Factors influencing the PVA polymer-assisted freeze-drying synthesis of Al2O3 nanofibers

Abstract

Abstract Three-dimensional (3D) nanofibrous structured Al2O3 was successfully synthesized using the poly (vinyl alcohol) (PVA) polymer-assisted freeze-drying method, and a series of factors that influence fiber performance were investigated in depth. PVA nanofibers were also investigated for the first time. The surface morphology, structure, and other properties of PVA nanofibers, precursor Al2O3/PVA nanofibers, and calcined Al2O3 nanofibers were characterized by scanning electron microscopy, X-ray diffraction, and nitrogen adsorption measurements. The results showed that Al2O3 nanofibers with good performances could be obtained at the optimum conditions where the precursor solution was prepared by boehmite nanoparticles (0.01 wt%) and PVA (0.1 wt%, DP = 500) with a mass ratio of 7: 3, followed by the use of the rapid freezing method at −196 °C under liquid nitrogen in the pre-frozen process; subsequently, calcination was performed at 500 °C for 5 h to form Al2O3 nanofibers.
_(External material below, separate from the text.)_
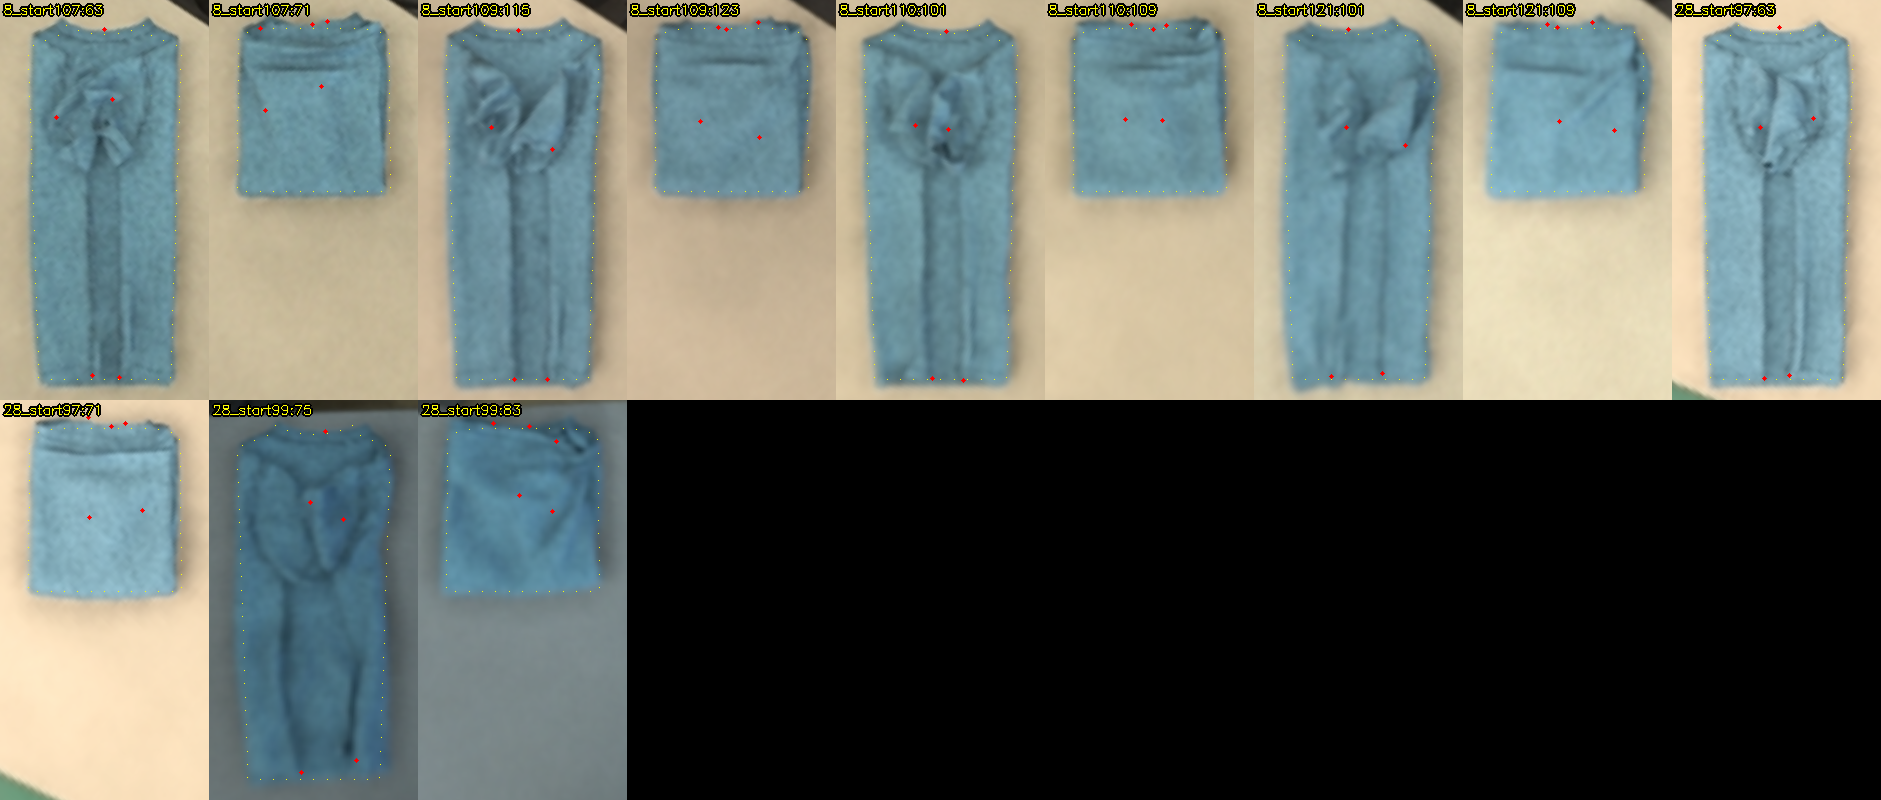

The increasing calcination temperature (500 °C–1300 °C) enabled the transformation of the Al2O3 crystalline phase from γ-Al2O3 to α-Al2O3. It also improved the specific surface area from 44.5 m2 g−1 for the precursor Al2O3/PVA nanofibers to 263.4 m2 g−1 for the Al2O3 nanofibers calcinated at 500 °C. However, an excessive calcination temperature at 1300 °C was detrimental to the specific surface area, presumably due to sintering or blocking by metal particles. This work provides optimum conditions that make Al2O3 nanofibers valuable for further development, and it has the potential for industrial applications.